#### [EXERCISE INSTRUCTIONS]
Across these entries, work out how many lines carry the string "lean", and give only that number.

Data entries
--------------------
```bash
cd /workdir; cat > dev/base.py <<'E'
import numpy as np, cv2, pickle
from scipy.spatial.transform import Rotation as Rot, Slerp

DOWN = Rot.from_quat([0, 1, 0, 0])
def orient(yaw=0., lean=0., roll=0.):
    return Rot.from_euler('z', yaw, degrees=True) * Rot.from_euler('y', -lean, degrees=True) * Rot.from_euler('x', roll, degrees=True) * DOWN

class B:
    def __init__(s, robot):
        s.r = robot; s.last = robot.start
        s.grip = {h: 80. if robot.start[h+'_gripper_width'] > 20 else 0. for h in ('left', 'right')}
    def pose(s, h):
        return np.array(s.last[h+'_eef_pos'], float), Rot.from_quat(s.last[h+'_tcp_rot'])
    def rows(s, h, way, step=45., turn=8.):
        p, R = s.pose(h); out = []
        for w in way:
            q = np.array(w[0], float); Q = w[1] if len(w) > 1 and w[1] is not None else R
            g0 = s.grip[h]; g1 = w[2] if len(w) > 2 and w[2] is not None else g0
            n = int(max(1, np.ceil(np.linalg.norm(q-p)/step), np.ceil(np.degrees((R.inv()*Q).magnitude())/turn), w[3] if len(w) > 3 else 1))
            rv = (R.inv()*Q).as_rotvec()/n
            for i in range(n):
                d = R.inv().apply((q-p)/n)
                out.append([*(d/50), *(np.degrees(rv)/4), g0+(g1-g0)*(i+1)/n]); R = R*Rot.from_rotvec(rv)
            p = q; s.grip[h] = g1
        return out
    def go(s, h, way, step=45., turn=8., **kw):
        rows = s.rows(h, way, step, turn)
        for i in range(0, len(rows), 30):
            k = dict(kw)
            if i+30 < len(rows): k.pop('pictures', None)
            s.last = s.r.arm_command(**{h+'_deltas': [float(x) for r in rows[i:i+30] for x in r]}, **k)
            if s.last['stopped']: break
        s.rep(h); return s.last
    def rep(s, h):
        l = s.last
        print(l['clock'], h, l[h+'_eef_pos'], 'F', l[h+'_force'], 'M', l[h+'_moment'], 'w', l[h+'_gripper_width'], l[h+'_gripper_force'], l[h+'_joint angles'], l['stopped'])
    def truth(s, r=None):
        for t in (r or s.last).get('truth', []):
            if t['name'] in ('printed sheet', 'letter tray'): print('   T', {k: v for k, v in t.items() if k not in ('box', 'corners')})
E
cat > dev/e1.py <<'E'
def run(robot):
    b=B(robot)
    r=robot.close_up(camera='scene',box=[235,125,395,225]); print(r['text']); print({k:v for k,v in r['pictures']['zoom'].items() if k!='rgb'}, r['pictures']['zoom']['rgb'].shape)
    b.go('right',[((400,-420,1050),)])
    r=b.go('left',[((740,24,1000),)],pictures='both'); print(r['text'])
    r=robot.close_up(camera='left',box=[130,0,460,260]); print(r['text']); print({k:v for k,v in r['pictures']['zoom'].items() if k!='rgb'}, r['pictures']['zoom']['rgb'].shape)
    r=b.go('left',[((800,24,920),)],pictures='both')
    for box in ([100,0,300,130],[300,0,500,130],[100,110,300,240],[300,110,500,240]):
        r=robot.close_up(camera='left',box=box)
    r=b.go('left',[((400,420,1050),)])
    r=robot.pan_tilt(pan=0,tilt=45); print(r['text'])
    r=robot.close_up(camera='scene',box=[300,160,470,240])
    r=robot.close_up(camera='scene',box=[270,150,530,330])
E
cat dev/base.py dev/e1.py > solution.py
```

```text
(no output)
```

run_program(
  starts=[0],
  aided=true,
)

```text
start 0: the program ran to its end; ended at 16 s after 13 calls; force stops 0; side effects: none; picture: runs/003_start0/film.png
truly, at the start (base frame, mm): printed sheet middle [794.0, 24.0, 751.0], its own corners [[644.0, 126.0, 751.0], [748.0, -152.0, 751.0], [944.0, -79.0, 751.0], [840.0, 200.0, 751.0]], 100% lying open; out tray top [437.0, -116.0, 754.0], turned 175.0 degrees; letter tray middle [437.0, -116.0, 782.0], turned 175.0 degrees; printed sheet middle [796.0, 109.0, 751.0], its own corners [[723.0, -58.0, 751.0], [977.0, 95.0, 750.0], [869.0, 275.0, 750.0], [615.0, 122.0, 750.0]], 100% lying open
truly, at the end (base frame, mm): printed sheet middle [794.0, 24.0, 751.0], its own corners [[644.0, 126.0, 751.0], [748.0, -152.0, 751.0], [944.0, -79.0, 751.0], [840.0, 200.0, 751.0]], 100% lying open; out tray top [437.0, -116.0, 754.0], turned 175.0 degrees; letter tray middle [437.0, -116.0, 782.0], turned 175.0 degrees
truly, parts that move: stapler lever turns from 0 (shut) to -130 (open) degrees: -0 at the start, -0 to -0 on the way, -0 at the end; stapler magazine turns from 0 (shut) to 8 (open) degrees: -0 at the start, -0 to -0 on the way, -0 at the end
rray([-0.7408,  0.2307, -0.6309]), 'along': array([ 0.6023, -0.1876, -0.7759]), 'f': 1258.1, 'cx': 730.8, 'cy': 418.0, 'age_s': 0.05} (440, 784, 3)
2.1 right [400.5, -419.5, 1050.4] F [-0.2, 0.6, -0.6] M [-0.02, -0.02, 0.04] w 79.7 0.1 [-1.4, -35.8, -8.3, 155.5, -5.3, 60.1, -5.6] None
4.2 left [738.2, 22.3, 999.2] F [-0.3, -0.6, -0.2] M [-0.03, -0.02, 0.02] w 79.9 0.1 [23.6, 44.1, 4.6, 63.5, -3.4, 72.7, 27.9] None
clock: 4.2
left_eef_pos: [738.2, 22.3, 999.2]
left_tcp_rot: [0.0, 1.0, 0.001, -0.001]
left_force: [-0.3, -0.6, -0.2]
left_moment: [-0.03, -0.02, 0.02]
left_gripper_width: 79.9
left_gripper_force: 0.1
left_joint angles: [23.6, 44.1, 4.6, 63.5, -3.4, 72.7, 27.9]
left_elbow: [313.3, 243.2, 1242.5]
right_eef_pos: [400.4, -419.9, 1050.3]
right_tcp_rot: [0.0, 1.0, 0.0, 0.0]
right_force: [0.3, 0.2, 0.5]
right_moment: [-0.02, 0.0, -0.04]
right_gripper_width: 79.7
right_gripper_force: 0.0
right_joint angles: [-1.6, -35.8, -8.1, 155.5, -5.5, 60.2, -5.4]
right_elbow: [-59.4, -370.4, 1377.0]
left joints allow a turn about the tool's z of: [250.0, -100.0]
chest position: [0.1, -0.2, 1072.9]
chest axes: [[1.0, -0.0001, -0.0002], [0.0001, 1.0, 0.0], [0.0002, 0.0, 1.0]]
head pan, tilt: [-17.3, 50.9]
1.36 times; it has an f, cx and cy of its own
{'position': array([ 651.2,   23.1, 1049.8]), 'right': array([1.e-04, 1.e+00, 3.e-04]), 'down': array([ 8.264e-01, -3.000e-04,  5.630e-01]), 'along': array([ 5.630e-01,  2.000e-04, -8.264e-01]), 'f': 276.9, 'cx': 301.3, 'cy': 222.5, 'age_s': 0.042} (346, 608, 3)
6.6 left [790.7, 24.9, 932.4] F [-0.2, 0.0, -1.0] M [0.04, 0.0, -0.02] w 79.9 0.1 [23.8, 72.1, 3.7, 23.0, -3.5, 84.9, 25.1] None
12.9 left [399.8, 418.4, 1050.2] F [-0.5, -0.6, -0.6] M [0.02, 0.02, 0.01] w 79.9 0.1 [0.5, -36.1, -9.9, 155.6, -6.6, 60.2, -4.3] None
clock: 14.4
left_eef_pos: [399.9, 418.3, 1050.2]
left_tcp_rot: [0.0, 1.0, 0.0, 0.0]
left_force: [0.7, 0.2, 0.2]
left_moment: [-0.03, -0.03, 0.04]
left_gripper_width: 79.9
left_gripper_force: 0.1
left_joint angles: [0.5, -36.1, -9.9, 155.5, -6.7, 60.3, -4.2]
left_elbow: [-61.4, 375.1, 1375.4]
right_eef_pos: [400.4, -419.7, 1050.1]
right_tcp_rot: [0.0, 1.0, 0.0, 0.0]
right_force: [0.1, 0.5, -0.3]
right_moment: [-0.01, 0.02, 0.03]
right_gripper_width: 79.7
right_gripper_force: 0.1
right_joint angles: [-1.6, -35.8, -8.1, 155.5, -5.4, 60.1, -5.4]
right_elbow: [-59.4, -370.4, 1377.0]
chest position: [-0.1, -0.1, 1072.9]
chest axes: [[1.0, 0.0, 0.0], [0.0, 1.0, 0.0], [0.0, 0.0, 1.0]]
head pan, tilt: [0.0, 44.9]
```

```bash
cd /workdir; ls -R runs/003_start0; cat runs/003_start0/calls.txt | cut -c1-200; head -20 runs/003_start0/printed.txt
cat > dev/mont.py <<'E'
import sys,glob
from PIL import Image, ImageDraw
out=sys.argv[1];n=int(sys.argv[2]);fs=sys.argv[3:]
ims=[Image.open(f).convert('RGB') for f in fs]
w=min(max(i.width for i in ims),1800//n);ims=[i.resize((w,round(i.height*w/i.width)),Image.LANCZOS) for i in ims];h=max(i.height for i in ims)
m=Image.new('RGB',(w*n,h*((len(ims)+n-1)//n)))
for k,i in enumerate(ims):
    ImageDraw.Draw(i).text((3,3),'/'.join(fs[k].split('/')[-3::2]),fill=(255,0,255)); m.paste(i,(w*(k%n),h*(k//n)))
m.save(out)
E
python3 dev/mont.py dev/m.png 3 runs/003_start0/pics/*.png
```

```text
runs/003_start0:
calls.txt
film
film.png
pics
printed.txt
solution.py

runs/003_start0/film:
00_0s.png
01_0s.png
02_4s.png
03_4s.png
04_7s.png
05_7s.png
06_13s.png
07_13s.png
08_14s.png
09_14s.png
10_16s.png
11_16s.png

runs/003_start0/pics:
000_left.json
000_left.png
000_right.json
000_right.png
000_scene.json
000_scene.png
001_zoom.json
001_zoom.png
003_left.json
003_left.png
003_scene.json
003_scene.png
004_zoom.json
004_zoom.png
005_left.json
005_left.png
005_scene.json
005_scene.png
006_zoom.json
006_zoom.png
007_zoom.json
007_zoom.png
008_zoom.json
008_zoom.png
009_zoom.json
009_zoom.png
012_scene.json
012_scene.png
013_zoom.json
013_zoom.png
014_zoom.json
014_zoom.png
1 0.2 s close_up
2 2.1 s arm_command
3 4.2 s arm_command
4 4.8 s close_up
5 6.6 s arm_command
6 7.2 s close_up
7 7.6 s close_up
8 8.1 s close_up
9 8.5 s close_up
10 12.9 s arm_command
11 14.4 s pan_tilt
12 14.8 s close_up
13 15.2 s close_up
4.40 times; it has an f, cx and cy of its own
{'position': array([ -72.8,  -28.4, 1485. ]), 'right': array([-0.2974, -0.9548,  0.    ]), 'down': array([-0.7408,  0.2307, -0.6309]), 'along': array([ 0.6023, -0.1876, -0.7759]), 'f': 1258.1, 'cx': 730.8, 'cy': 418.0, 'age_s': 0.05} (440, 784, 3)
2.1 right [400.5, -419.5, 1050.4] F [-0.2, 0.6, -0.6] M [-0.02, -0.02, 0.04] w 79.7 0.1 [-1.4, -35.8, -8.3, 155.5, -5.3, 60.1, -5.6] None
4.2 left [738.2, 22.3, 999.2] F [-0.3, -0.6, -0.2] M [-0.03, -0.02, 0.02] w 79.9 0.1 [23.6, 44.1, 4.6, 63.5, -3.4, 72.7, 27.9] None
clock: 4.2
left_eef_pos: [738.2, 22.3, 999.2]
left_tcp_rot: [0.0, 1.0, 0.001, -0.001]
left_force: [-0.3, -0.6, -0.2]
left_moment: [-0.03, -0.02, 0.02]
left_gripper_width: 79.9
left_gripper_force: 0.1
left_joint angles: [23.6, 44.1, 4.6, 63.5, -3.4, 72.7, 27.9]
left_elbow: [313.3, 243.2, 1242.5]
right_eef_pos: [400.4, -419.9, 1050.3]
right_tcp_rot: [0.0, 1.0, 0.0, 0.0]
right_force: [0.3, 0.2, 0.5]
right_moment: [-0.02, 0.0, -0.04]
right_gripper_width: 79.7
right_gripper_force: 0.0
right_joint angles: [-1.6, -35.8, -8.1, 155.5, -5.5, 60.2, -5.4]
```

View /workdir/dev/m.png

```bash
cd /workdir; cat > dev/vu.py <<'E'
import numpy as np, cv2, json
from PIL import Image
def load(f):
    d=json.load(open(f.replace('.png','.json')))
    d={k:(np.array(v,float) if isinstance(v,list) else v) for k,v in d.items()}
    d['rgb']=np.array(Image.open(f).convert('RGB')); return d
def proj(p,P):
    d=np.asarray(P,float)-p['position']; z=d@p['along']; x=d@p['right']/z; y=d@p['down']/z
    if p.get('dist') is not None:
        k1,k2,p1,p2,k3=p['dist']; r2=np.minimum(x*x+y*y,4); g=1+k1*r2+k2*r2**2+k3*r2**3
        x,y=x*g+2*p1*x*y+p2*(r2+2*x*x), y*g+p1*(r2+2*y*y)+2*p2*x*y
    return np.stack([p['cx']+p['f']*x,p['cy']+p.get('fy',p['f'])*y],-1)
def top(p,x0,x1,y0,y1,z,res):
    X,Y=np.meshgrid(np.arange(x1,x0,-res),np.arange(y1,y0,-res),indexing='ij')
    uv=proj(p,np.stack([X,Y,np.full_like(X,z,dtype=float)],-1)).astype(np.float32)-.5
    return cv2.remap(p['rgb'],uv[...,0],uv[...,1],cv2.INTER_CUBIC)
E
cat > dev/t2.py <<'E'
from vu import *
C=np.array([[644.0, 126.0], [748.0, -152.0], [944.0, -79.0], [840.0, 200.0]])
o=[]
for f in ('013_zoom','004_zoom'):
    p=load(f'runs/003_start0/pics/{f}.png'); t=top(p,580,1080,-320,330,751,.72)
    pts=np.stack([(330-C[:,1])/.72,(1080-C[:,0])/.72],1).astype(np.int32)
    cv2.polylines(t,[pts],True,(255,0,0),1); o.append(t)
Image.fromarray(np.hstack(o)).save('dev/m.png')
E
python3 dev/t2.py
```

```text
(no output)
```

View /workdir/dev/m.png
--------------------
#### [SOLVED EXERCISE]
2